随意運動プログラムは、一次運動野を経て、メイン経路の外側皮質脊髄路として下降し、随意運動である局所の巧緻運動が可能となっています。
姿勢調節プログラムは、皮質-網様体投射を経て、メイン経路である網様体脊髄路として下降し、APAsが可能となっています。
いわゆる、運動の構築段階からプログラムとして分かれているよという話です。



⑶皮質橋網様体脊髄路
≪経路について≫
経路は、大脳皮質(高次運動野)→大脳基底核→橋網様体→脊髄前索を下降します。 
≪働きについて≫
働きは、「同側の下肢、体幹の伸筋群の促通」です。
※皮質橋網様体脊髄路では、8割が同側支配とされているらしい!
ここで下肢、伸筋群の促通って支配している範囲広くない??と感じると思うのですが、その通り広いです。
どういうことかと言うと… 
動作に先立ち、体幹や下肢の伸筋の収縮を促したり、動作時に体幹や下肢の伸筋群の収縮を促すことで転倒しないようにしています。

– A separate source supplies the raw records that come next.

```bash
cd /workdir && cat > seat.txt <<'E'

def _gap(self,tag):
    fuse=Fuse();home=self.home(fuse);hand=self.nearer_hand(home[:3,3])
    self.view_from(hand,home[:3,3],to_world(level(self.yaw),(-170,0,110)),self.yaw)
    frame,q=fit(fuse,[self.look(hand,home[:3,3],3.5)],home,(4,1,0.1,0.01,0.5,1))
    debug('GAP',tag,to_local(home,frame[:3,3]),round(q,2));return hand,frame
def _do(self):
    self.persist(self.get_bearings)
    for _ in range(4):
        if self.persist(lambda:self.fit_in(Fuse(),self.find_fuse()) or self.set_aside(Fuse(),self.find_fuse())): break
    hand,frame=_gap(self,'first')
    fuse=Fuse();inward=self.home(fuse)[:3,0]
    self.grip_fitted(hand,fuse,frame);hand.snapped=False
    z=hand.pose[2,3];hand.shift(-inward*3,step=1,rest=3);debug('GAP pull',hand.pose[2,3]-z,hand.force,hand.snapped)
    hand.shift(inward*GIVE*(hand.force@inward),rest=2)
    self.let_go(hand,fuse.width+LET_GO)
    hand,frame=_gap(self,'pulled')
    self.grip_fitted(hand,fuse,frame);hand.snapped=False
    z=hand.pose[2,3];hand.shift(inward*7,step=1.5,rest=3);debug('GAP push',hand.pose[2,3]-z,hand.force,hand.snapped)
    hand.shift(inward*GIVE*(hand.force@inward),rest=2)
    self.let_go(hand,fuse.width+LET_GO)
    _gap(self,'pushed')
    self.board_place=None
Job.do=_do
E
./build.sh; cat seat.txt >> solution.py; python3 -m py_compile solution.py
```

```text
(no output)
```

これは「自律性」と言われ、「無意識」の中で行われています。
ん??何かピン!ときませんでしたか?
そう!! これが、APAsです。
≪伸筋群の促通?≫
簡潔に述べると、皮質橋網様体脊髄路は抗重力伸展活動に関与し、「皮質」という言葉が入ることで随意的な制御を可能にしています。
抗重力伸展活動とは、言葉の通りで、地球の重力に対して姿勢を保つために働く筋肉のことです。
ここで重要となることとして、γ運動神経細胞が筋紡錘の張力を調節し、重力に対して抗う収縮を出しているということです。
ここについての詳しい説明はまた別の記事にてさせて頂きます。
皮質橋網様体脊髄路は、下肢の介在ニューロンに接続しています。
介在ニューロンとは、人にある神経細胞で、感覚ニューロンから運動ニューロンへと刺激を伝達するものです。